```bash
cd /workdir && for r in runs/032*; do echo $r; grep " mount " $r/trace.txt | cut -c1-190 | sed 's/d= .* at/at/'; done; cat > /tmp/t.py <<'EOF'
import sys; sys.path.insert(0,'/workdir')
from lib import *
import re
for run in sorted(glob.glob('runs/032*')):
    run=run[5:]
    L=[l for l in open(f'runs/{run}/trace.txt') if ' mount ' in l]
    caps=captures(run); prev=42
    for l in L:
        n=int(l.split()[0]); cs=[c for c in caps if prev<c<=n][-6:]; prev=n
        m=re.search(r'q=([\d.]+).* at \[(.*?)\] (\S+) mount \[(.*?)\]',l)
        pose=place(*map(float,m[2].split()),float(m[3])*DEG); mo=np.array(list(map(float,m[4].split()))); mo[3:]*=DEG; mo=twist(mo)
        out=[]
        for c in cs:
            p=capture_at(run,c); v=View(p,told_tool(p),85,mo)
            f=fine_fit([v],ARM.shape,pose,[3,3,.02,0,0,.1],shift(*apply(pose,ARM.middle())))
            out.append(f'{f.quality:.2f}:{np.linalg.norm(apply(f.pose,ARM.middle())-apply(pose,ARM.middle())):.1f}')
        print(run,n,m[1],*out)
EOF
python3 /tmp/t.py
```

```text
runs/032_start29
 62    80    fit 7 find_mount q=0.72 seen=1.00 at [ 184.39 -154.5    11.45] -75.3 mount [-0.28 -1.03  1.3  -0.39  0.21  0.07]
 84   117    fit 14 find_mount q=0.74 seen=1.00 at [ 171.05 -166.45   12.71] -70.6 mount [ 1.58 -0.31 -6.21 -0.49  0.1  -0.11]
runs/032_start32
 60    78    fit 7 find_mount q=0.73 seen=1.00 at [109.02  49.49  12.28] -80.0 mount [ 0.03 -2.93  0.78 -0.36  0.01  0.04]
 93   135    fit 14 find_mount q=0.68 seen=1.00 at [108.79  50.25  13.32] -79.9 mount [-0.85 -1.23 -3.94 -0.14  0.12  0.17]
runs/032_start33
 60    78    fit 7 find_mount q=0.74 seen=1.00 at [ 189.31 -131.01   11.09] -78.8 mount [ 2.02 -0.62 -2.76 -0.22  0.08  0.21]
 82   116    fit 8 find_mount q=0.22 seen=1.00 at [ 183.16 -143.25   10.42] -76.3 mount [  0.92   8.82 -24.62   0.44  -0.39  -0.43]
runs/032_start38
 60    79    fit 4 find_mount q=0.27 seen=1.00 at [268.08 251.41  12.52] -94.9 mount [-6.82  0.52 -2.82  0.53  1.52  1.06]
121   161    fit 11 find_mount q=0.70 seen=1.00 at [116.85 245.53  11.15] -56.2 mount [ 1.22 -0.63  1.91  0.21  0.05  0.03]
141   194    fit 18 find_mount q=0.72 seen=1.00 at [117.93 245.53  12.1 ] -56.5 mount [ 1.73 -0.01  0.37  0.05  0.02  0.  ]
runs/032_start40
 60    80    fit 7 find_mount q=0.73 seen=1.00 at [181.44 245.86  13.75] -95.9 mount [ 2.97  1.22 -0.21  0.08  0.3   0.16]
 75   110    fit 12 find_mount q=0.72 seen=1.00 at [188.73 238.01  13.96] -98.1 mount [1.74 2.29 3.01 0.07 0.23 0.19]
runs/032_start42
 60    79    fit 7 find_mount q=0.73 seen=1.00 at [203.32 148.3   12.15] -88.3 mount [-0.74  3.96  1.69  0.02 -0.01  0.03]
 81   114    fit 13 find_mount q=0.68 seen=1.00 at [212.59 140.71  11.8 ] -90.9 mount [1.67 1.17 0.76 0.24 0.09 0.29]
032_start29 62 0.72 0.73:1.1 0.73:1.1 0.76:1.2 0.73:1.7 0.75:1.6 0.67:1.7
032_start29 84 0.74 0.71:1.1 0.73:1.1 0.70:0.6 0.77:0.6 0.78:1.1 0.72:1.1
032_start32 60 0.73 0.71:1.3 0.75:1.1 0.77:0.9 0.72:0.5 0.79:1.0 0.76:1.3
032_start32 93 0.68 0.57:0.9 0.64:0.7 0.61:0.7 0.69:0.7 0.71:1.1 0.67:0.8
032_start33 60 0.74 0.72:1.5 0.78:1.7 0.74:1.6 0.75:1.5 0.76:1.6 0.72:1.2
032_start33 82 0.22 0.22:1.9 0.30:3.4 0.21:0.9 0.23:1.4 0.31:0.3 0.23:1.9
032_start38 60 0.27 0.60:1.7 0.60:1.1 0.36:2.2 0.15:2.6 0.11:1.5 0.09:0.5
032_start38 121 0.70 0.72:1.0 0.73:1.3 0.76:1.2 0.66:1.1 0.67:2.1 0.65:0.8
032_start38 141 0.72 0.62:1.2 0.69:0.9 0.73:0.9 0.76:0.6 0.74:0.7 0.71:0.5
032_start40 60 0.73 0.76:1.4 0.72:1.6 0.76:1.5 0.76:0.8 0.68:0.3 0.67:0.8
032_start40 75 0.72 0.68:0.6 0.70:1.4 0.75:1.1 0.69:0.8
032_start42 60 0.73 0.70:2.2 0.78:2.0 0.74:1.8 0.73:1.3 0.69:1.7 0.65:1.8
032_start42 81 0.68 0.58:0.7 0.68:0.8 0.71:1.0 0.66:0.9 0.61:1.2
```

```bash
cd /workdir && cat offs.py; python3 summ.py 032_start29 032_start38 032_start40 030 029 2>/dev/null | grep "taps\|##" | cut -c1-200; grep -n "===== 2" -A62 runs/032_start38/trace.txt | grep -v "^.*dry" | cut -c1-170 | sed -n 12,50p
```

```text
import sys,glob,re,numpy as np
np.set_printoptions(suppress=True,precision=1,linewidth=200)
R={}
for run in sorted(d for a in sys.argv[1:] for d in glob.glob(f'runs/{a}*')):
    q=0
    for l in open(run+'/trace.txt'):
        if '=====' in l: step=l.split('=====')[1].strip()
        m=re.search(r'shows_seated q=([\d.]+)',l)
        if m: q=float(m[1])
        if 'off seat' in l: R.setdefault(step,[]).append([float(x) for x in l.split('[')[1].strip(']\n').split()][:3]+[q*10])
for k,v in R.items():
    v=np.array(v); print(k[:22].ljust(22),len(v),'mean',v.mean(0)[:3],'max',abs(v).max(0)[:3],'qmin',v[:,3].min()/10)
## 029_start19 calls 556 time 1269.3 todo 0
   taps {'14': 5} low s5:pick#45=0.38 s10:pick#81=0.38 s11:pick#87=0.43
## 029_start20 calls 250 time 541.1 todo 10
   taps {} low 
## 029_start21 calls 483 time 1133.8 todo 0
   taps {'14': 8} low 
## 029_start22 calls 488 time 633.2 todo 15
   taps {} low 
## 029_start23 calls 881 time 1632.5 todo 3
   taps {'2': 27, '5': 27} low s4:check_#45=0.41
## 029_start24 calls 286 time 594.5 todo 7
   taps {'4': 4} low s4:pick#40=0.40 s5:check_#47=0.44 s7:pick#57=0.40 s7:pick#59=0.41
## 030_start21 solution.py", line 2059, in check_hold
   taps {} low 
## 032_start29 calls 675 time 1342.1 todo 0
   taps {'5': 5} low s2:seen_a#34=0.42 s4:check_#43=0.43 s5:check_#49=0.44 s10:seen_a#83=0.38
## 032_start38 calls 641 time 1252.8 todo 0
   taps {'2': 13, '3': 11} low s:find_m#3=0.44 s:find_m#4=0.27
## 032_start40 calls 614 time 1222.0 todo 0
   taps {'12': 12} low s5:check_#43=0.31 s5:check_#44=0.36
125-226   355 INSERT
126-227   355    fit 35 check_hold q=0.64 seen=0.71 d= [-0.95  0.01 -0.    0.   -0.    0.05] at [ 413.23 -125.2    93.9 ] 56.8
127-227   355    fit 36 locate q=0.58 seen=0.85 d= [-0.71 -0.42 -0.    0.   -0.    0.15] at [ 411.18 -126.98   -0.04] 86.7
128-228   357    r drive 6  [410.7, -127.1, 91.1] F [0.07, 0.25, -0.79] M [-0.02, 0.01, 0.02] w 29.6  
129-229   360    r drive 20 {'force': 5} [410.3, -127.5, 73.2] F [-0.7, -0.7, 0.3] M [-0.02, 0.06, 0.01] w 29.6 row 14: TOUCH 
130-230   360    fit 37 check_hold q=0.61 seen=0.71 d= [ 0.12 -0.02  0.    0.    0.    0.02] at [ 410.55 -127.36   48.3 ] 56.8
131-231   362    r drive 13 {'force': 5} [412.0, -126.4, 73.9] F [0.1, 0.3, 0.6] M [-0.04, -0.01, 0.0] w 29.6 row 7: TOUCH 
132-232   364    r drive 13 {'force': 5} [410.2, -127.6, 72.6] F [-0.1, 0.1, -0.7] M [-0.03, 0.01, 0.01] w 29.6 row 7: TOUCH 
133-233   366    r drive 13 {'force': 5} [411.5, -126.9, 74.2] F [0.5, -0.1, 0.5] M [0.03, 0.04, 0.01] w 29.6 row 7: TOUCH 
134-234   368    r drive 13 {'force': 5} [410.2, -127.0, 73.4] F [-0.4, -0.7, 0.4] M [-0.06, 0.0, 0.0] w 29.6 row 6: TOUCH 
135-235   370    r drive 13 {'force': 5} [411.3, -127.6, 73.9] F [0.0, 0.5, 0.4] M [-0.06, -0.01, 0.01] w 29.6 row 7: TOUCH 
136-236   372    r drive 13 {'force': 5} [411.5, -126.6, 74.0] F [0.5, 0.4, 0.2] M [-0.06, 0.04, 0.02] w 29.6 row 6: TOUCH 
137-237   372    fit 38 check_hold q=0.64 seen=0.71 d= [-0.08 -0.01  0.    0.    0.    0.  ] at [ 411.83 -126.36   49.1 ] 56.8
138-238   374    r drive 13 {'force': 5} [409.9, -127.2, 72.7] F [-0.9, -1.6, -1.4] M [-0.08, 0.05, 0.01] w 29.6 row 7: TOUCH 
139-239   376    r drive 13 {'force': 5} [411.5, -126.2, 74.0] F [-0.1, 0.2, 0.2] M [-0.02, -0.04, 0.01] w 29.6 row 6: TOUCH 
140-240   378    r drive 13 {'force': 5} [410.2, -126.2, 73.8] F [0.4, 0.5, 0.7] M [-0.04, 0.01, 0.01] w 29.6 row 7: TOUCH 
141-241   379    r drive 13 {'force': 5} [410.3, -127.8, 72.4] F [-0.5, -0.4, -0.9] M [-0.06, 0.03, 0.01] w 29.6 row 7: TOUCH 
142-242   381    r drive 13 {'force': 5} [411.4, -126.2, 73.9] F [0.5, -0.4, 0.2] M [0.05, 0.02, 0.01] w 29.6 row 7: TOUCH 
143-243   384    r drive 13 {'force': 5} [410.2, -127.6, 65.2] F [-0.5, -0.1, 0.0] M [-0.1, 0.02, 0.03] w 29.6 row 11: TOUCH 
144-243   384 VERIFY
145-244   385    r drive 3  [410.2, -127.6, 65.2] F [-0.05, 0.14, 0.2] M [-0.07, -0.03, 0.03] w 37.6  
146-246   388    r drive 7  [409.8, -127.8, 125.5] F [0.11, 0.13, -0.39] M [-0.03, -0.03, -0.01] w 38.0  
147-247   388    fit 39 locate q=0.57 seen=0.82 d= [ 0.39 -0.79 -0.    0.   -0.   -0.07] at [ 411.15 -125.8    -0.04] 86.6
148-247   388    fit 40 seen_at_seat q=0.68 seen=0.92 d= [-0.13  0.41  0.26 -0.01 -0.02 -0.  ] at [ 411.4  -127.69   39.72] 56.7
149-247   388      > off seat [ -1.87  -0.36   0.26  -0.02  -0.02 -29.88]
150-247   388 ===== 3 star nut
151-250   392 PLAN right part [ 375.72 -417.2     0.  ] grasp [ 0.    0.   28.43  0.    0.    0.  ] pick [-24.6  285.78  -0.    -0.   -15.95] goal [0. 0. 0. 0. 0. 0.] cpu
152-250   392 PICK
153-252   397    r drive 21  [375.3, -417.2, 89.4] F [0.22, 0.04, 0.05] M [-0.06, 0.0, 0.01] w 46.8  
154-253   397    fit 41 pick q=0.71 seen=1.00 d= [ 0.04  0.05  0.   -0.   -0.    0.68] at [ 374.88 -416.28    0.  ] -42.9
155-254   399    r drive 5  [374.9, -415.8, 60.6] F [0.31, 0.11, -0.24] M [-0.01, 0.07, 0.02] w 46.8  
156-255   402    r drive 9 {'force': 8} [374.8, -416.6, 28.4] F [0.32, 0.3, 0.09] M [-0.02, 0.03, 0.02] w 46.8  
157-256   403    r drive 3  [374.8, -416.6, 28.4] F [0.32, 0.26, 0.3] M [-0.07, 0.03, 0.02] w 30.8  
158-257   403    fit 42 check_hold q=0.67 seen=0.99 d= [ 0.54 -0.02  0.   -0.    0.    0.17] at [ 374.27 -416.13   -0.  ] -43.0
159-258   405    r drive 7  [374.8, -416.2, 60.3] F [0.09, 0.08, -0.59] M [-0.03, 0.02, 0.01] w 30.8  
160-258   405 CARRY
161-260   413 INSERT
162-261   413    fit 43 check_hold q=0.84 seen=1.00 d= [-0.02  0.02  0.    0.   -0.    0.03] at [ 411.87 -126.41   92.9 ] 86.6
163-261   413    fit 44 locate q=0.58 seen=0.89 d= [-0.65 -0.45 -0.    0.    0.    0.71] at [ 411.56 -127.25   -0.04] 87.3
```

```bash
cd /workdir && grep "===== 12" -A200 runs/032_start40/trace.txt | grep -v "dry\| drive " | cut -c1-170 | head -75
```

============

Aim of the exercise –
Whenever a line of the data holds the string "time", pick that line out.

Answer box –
## 029_start19 calls 556 time 1269.3 todo 0
## 029_start20 calls 250 time 541.1 todo 10
## 029_start21 calls 483 time 1133.8 todo 0
## 029_start22 calls 488 time 633.2 todo 15
## 029_start23 calls 881 time 1632.5 todo 3
## 029_start24 calls 286 time 594.5 todo 7
## 032_start29 calls 675 time 1342.1 todo 0
## 032_start38 calls 641 time 1252.8 todo 0
## 032_start40 calls 614 time 1222.0 todo 0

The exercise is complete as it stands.